Il diavolo, probabilmente
Ci sono molti film importanti e spesso magnifici o conturbanti sul piano della riflessione filosofico-religiosa, ma ci sono anche registi la cui intera opera è scavo e ricerca del senso della vita, sforzo di penetrazione – o di interrogazione – sul mistero dell’esistenza, e sull’eterno conflitto, sugli eterni dubbi che riguardano il Bene e il Male, registi i cui film hanno una grandissima tensione filosofica, ma sono sorretti allo stesso tempo da una straordinaria capacità di narrare, di dar corpo a idee e concetti grazie a storie e a personaggi. Alcuni di questi registi hanno esplorato, incarnandoli in personaggi e vicende comprensibili, vicini e vicine a noi anche nella loro essenzialità, i temi fondamentali dell’umana ricerca, di una inquietudine che possiamo ben dire religiosa. Penso a Dreyer e a Bergman, a Buñuel e a Bresson – un danese e uno svedese, uno spagnolo e un francese; due grandi artisti di formazione protestante e due di formazione cattolica –. E a questi nomi vanno senz’altro aggiunti quelli di due italiani che, anche se solo occasionalmente, hanno affrontato il sacro, si sono interrogati sul senso dell’esistenza: Pasolini e, prima di lui, Rossellini, su cui torneremo parlando di almeno tre suoi film straordinari, quello sui fioretti di san Francesco, Germania anno zero ed Europa ‘51, tra le opere più significative della storia del cinema.
Robert Bresson fu influenzato in modo determinante dalla lettura dei romanzi e dei saggi di Bernanos e di Dostoevskij, che hanno spesso ispirato le sue narrazioni, e dalle idee religiose dei giansenisti. La conversa di Belfort (1943, titolo originale Gli angeli del peccato, ambientato in un convento femminile che accoglie una prostituta in fuga, con lo sconcerto che ne segue tra le monache); Il diario di un curato di campagna, in cui un giovane sacerdote scopre un mondo maligno e crudele ma ciò nonostante muore dicendo che «tutto è Grazia»; Un condannato a morte è fuggito, storia vera di un’evasione da un carcere nazista che il regista conclude con una citazione esemplare, che «il vento soffia dove vuole»; fino ai film su Giovanna d’Arco, e su Lancillotto e Ginevra, personaggi mitici, o al dittico crudele sulla provincia contadina, con la storia di Mouchette, una adolescente che deve confrontarsi con la cattiveria umana, e con la storia di Au hasard Balthazar che osa dare dignità alla sofferenza di un asino, paragonando il suo calvario a quello cristiano, e a Così bella, così dolce dal breve capolavoro di Dostoevskij La mite... E a L’argent dal breve capolavoro di Tolstoj La moneta falsa, ma che si ferma alla sua prima parte, quella dei danni provocati da una cambiale falsa nel suo passaggio di mano in mano, ignorando la seconda, in cui il percorso inverso, a partire ora non da un moto di avidità ma da un atto di pietà, ci si propone come un’altra possibilità, in definitiva quella del bene, della carità, della generosità, del sacrificio.

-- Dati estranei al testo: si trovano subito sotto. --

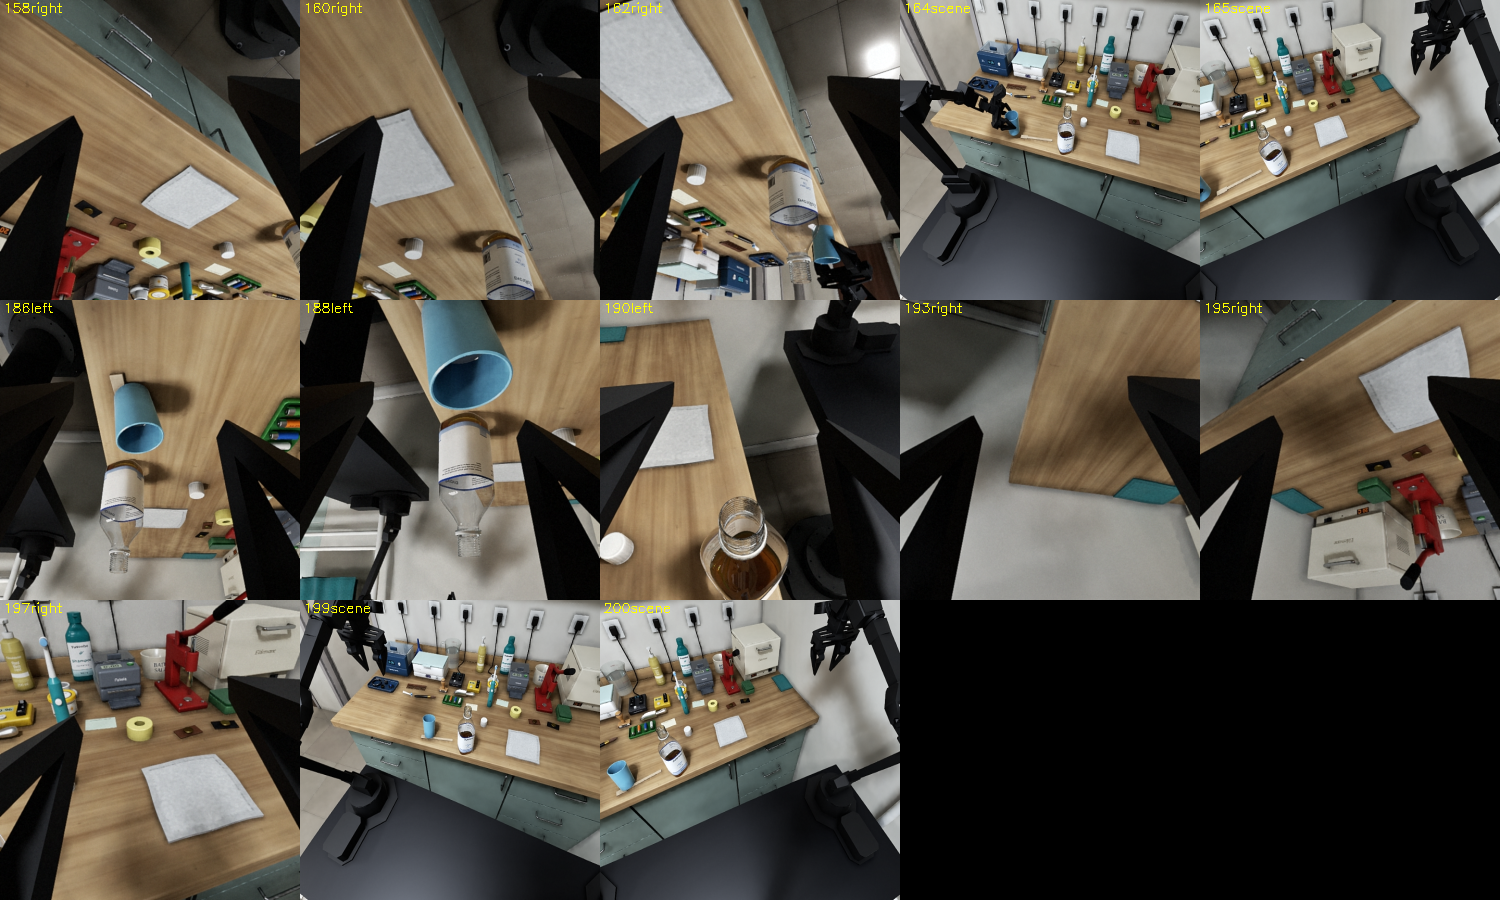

Sul finire dei suoi anni, Bresson (è morto nel 1999, alla fine di un secolo di cui ha visto tutte le brutture) ci sembrò non credere più nella forza del Bene, e convinto invece della forza del Male: nel mondo, ha detto nel suo ultimo film, a vincere è il male. In una scena di un film (del 1977) che tutti dovremmo vedere e rivedere, un piccolo gruppo di persone ragiona in un tram sugli orrori piccoli e grandi che ci accadono intorno e cerca una spiegazione, e uno di loro dice (è questo il titolo del film): Il diavolo, probabilmente. Come dire che il Male è più forte del Bene. Il film racconta di un giovane adolescente angosciato dal futuro, in una convinzione pre-ecologista della violenza che gli uomini esercitano sulla natura. In un finale terribile dà tutti i suoi soldi a un giovane affamato di droga per farsi uccidere, non avendo la forza di farlo da solo. Il regista forse più attento al «discorso religioso» di tutta l’intera storia del cinema, ha concluso la sua carriera con questo film e con L’argent, indicando le due presenze del male nella storia di tutti: la violenza sulla natura e la forza corruttrice del denaro. C’è da tremarne.